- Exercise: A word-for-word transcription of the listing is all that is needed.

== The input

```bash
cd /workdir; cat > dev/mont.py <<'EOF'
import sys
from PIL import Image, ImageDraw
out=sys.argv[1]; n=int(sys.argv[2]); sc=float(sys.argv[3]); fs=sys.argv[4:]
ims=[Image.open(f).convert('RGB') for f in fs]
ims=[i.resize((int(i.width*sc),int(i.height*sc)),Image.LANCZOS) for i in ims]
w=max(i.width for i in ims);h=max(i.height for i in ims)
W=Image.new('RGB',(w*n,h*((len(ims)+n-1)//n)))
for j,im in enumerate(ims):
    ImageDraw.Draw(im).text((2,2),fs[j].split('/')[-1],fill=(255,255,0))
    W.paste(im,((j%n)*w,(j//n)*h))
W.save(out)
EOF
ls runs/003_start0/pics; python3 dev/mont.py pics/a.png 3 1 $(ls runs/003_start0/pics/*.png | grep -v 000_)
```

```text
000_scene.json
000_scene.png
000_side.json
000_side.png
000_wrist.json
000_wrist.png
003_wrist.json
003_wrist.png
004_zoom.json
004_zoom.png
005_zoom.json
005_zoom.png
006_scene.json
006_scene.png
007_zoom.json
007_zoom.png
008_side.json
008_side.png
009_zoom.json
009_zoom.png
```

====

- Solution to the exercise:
```bash
cd /workdir; cat > dev/mont.py <<'EOF'
import sys
from PIL import Image, ImageDraw
out=sys.argv[1]; n=int(sys.argv[2]); sc=float(sys.argv[3]); fs=sys.argv[4:]
ims=[Image.open(f).convert('RGB') for f in fs]
ims=[i.resize((int(i.width*sc),int(i.height*sc)),Image.LANCZOS) for i in ims]
w=max(i.width for i in ims);h=max(i.height for i in ims)
W=Image.new('RGB',(w*n,h*((len(ims)+n-1)//n)))
for j,im in enumerate(ims):
    ImageDraw.Draw(im).text((2,2),fs[j].split('/')[-1],fill=(255,255,0))
    W.paste(im,((j%n)*w,(j//n)*h))
W.save(out)
EOF
ls runs/003_start0/pics; python3 dev/mont.py pics/a.png 3 1 $(ls runs/003_start0/pics/*.png | grep -v 000_)
```

```text
000_scene.json
000_scene.png
000_side.json
000_side.png
000_wrist.json
000_wrist.png
003_wrist.json
003_wrist.png
004_zoom.json
004_zoom.png
005_zoom.json
005_zoom.png
006_scene.json
006_scene.png
007_zoom.json
007_zoom.png
008_side.json
008_side.png
009_zoom.json
009_zoom.png
```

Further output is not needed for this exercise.